Разговоры, начинающиеся в темноте, почти всегда полны секретов, которые нужно спрятать от чужих глаз. И я жду этого, разговаривая с директором, изредка поглядывая в окно. Сегодня ночью главная одиночка снова патрулирует территорию. И с первыми лучами солнца опять побежит, я это знаю. У нее своя Казарма, гораздо жестче моей. Она сама установила в ней правила, сама их соблюдает и никому не позволяет встрять между собой и выполнением этой ежедневной задачи. Мне кажется, кличка «Старшая», которой ее кто-то так любезно наградил, для нее тяжеловата. Я иногда называю ее «боец», но, похоже, это мало помогает. Она наделяет это слово другим значением, воспринимает его почти синонимом к своей кличке. Никто из тех, кого я так называл до нее, о таком не помыслил бы. Там, откуда я, это слово означало только то, что означало, не больше и не меньше.
Директор продолжает говорить. Рассуждает о делах школы, планирует улучшения. Я не силен в этом, но директор настроен разговаривать именно со мной. Как будто весь остальной педагогический состав подходит для этого меньше.
Зачем мы здесь? Я слышал это тысячу раз. Здесь, в этом месте, где каждый новый день похож на предыдущий, мы никогда не уходили дальше разговоров, во время которых я чувствую себя нерадивым учеником на нелюбимом предмете.
– … и окна, – стрекочет директор. Сейчас в нем угадывается еще больше сходства со сверчком, чем обычно. Может, его и не зря так прозвали?
– Наши воспитанники уже не первый раз отмечают, что ночи холодные. Нужно что-то придумать с окнами.

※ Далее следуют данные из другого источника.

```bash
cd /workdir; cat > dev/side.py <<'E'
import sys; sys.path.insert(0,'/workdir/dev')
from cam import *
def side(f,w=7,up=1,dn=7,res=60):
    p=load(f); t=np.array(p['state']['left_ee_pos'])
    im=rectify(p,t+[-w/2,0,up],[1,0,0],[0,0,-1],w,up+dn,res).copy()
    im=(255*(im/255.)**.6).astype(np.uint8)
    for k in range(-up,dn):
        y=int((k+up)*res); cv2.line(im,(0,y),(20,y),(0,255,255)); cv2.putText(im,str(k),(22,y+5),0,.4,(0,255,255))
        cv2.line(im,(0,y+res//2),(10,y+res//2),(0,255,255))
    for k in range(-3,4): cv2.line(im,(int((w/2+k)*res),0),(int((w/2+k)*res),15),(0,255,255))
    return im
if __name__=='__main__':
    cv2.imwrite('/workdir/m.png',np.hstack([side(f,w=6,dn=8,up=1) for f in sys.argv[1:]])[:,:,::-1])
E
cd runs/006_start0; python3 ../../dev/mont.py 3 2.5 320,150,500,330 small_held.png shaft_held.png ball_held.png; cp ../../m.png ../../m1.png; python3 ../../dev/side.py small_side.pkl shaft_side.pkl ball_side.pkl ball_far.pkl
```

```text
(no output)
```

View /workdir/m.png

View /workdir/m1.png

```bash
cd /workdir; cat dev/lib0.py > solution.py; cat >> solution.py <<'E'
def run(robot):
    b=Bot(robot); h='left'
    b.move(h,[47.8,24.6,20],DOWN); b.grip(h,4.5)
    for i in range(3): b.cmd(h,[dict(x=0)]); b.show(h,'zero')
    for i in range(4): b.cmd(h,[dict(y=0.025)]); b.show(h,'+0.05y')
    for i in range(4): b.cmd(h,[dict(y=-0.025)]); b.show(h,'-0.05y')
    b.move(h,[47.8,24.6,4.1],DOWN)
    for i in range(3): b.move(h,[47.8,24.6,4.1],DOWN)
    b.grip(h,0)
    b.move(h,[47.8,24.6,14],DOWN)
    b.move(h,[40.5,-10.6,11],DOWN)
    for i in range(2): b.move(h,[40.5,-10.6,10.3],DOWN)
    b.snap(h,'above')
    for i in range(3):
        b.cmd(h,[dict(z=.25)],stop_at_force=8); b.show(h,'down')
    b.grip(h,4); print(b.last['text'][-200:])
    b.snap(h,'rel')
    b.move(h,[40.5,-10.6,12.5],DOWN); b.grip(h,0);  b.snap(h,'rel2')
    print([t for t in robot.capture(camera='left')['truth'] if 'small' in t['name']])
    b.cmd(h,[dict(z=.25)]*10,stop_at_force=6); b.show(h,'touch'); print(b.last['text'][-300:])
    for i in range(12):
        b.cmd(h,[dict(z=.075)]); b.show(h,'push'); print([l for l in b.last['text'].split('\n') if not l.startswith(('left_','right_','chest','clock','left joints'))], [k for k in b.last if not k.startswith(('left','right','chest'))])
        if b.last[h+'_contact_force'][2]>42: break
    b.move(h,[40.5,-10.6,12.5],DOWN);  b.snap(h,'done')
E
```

Директор смотрит на меня с беспомощным ожиданием. Будто я в самом деле могу что-то придумать с окнами в ученическом корпусе.
– Разве что заклеить, – предлагаю я. – Поменять здесь рамы мы не в состоянии, это же прекрасно известно.
– Да-да, – едва слышным торопливым шепотом отзывается директор. Не уверен, что он действительно меня слышал и осмыслил то, что я сказал. Тем временем он тоже подходит к окну и рассеянно смотрит в темноту. В сероватом мраке кабинета он похож на еще один призрак этого места. Не удивлюсь, если он иногда бродит по коридорам административного корпуса и ищет неспящих собеседников, которые к нему не выйдут.
– Тут стало холодать, ты замечаешь? Как перед зимой. Или мне кажется?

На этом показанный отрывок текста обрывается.